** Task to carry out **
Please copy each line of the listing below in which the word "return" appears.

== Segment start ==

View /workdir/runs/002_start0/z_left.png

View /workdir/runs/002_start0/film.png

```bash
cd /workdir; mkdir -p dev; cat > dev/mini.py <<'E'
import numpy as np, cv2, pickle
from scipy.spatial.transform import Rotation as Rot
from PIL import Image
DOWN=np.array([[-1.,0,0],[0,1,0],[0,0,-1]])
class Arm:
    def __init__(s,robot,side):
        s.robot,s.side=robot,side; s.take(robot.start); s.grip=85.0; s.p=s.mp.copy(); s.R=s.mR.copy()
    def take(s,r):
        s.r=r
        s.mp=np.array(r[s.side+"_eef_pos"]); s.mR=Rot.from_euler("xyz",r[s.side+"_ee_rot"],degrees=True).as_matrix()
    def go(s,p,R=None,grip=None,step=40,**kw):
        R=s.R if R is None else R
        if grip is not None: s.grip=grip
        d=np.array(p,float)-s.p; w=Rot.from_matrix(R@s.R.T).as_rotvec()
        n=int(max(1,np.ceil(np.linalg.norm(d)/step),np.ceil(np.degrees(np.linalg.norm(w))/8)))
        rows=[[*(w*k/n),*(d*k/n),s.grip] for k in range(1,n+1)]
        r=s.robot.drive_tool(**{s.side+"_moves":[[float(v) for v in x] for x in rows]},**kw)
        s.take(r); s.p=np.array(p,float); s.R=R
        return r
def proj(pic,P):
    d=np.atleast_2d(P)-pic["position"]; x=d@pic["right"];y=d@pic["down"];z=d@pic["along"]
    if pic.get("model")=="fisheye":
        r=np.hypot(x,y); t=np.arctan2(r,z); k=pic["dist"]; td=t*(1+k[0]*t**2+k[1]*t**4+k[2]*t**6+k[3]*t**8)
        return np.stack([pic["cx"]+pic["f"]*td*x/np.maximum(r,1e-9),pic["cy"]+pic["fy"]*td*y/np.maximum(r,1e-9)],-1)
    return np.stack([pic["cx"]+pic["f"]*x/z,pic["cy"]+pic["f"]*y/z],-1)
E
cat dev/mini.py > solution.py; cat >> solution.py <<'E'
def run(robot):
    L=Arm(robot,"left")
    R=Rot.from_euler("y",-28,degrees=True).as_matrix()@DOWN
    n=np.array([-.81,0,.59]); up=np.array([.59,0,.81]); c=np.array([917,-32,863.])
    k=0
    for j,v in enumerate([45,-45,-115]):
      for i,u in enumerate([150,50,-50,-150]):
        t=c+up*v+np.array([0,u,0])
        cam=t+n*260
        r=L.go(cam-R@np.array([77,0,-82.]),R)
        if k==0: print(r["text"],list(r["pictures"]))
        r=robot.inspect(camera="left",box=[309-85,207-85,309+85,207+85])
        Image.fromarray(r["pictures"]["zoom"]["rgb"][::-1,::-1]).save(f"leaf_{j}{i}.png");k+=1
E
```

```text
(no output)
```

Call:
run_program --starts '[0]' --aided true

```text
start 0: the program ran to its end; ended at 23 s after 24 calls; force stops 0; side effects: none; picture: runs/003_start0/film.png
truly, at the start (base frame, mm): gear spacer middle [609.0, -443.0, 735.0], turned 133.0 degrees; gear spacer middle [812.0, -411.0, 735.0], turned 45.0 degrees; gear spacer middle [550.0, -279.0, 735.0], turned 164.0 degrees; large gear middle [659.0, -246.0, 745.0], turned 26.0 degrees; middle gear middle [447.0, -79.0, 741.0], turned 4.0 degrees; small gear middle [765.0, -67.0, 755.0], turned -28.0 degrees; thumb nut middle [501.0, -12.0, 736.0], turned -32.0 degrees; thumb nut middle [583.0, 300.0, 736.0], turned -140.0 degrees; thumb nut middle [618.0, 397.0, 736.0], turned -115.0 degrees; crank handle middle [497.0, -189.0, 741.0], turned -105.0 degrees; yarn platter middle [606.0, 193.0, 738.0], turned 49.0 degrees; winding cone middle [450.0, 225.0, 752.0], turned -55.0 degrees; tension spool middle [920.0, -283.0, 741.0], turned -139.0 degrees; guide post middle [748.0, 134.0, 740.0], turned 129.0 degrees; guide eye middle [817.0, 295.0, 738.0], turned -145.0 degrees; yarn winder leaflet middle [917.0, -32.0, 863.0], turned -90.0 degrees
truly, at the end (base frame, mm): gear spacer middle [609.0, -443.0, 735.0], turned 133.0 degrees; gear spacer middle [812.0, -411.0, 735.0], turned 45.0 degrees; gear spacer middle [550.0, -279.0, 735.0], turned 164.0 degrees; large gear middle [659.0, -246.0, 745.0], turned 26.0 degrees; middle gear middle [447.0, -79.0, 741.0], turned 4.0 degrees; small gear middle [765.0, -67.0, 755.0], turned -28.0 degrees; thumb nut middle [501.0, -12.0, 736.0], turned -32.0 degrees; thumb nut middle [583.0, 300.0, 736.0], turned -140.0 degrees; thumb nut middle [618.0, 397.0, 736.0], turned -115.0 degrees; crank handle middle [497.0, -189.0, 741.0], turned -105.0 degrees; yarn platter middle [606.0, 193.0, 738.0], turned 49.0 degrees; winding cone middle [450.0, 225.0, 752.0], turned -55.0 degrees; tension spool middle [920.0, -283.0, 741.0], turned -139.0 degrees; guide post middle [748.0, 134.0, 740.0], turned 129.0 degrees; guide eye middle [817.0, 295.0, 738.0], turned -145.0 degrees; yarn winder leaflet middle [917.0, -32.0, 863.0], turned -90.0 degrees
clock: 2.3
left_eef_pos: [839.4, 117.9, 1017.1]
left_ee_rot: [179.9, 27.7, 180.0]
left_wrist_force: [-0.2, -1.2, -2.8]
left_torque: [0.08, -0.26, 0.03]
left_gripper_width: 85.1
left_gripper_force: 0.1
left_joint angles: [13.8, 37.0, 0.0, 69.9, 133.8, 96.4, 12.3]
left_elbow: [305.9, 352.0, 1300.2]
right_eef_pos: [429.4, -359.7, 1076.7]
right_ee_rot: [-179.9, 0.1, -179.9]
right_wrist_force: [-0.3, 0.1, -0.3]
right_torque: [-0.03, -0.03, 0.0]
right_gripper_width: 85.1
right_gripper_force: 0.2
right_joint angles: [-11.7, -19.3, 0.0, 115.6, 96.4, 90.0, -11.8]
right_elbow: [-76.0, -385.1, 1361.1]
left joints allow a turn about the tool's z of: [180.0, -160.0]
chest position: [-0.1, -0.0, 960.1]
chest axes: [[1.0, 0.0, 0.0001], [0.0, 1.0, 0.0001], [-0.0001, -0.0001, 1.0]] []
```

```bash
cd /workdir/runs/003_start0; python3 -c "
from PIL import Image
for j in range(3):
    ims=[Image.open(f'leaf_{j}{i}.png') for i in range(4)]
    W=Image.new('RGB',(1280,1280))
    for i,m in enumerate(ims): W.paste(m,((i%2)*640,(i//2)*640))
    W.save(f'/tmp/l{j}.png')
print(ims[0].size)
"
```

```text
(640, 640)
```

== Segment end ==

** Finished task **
        return r
        return np.stack([pic["cx"]+pic["f"]*td*x/np.maximum(r,1e-9),pic["cy"]+pic["fy"]*td*y/np.maximum(r,1e-9)],-1)
    return np.stack([pic["cx"]+pic["f"]*x/z,pic["cy"]+pic["f"]*y/z],-1)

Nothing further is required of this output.